In the interview, Aleksandr Lukashenko recalled his meeting with the then Russian President Boris Yeltsin after he won the presidential election in Belarus in 1994.

"The first presidential election after the collapse of the Soviet Union was held in the mid-1990s. I won accidentally. Back then Russia and Yeltsin supported Vyacheslav Kebich [Chairman of the Belarusian Council of Ministers from 1990 to 1994]. He was the main alternative candidate (to our nationalists Stanislav Shushkevich and their ilk, not me). Zenon Pozniak, Stanislav Shushkevich were one team, and Vyacheslav Kebich was in the other team. Boris Yeltsin, of course, supported him. These two forces lost the election, which I won with more than 80% in the second round after the rigged first round (I won it too, I know this now)," Aleksandr Lukashenko recalled the election campaign.

"So I came to Moscow. I met Boris who was standing there, and it was hard to know what he was thinking. But I saw this wariness. We walked into the door simultaneously and he gave me this look. We paused. But I reacted quickly and said: "Boris Nikolayevich, if you think that I came to a foreign land and a foreign Moscow, then you are mistaken. This is my Moscow too," the president continued.
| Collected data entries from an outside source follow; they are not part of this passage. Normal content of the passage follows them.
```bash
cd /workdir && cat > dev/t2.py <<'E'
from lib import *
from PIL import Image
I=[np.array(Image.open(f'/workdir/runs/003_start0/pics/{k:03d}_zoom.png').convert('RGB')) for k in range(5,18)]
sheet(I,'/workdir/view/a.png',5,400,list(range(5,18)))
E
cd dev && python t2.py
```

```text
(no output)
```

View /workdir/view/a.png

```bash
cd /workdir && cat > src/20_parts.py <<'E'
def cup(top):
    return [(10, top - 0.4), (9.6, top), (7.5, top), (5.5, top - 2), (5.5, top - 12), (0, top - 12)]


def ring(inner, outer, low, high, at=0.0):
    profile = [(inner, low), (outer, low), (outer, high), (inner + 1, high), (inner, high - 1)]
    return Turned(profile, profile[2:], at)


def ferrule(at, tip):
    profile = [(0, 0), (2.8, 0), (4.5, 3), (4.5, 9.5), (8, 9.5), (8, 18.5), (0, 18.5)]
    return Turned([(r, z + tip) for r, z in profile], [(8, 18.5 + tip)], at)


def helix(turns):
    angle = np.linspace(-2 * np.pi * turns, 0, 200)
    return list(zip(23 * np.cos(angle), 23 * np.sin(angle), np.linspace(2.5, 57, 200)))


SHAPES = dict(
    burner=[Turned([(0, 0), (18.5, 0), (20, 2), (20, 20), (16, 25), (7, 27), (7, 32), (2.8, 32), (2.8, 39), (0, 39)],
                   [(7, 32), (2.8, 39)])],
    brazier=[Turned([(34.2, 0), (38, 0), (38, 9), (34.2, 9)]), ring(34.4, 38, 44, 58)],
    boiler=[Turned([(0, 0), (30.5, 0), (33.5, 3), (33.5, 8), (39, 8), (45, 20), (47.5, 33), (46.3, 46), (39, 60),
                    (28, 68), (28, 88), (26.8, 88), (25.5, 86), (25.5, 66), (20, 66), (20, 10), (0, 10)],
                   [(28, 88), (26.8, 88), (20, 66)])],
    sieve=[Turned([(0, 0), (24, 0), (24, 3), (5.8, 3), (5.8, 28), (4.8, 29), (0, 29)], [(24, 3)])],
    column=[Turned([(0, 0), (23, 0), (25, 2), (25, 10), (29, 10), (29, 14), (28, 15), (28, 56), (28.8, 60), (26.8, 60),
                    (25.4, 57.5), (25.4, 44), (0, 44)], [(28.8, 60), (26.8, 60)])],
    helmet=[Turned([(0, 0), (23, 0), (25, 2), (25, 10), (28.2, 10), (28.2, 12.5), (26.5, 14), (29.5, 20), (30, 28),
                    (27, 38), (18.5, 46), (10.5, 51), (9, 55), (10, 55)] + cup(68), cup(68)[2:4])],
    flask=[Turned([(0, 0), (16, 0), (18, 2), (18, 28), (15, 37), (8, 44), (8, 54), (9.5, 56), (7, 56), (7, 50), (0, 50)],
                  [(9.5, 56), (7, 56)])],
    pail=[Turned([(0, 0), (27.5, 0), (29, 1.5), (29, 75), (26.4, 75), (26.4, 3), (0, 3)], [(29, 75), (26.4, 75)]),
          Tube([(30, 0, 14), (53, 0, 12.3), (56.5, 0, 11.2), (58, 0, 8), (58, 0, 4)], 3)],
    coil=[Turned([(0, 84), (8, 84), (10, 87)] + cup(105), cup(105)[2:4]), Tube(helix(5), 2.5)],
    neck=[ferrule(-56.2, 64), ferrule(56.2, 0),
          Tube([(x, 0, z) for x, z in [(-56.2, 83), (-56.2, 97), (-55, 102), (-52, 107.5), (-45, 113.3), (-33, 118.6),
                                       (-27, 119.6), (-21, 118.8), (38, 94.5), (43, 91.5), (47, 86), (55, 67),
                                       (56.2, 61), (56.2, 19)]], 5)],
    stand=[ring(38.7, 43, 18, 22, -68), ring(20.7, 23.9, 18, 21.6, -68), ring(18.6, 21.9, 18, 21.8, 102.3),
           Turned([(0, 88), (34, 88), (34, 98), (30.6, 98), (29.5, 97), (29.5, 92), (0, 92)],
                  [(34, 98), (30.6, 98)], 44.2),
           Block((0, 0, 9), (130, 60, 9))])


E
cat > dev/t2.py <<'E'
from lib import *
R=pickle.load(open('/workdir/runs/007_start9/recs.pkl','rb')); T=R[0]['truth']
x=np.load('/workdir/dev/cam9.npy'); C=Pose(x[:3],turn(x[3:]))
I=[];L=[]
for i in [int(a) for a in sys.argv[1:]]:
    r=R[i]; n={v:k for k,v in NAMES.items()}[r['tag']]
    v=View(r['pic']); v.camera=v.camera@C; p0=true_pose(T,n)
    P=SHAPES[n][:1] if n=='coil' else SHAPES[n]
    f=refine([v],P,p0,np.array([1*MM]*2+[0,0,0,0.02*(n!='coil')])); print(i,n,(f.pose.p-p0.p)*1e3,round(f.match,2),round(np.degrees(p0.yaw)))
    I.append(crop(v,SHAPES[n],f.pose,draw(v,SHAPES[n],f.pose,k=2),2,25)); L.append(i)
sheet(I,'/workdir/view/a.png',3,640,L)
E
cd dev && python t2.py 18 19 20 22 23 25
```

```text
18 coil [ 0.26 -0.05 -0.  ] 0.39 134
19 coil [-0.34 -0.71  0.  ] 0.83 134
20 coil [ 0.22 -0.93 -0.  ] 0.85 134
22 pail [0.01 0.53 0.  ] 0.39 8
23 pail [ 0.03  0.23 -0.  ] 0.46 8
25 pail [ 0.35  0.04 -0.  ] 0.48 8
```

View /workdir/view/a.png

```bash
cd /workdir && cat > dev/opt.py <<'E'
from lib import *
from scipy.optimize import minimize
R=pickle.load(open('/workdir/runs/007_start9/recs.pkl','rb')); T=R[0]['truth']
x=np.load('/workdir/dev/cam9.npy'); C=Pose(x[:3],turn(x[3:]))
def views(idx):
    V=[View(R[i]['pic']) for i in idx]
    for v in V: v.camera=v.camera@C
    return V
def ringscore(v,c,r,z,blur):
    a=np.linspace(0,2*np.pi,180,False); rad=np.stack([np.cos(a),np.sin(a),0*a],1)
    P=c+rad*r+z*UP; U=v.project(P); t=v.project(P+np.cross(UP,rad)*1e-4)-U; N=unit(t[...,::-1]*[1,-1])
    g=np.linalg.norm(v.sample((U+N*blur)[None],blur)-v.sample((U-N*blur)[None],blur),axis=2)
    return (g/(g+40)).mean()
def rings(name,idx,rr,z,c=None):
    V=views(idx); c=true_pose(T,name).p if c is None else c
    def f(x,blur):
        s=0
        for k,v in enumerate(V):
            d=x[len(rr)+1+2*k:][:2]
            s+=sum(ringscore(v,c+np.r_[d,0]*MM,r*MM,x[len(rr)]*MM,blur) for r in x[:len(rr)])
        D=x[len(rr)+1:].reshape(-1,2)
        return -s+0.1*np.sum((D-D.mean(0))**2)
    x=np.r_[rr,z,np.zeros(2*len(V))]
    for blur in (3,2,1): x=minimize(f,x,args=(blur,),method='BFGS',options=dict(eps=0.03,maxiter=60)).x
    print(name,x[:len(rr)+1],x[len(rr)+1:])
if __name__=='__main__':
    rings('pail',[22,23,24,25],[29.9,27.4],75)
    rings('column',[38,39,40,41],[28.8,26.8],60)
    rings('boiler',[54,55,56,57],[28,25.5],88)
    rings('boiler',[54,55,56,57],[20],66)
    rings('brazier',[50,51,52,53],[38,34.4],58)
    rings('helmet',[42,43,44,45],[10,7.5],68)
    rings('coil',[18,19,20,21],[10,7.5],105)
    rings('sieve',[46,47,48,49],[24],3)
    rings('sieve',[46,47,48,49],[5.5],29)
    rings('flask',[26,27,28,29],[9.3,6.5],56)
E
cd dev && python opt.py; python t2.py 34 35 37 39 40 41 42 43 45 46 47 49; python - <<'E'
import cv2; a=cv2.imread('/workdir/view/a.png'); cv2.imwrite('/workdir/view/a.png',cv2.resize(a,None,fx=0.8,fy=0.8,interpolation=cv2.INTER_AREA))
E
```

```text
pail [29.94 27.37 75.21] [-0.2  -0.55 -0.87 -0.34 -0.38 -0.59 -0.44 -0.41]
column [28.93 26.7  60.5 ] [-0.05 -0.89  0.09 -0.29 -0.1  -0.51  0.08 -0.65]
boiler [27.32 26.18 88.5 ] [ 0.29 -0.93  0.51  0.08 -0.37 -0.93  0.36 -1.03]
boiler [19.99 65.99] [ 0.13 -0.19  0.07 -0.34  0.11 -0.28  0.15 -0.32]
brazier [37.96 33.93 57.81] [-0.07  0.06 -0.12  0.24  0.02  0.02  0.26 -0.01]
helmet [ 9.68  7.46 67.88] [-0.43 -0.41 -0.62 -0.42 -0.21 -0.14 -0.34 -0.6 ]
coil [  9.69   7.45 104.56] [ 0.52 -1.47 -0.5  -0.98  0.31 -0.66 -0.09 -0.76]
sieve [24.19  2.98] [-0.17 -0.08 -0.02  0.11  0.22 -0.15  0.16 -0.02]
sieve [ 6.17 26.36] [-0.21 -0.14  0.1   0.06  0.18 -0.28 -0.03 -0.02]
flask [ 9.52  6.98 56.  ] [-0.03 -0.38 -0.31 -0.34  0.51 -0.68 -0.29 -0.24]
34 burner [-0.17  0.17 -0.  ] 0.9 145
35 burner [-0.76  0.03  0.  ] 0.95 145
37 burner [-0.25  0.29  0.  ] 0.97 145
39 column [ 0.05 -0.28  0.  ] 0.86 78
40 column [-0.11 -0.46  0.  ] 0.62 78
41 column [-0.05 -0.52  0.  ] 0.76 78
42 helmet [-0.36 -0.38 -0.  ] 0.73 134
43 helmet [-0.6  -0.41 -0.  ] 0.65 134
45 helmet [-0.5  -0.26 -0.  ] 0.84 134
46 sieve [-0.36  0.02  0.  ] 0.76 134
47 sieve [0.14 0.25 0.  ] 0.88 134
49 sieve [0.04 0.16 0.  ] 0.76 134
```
In turn, Vladimir Soloviev noted that for Boris Yeltsin the Belarusian head of state was a person who won against all odds in 1994. "You were practically the only one in the post-Soviet space who spoke against the Belovezh Accords. Hence the wariness. Because you were a counterpoint, a voice against the policy that Yeltsin and his team of young reformers chose," he said. “You have shown that Belarus was not run by oligarchs.You opted it out.”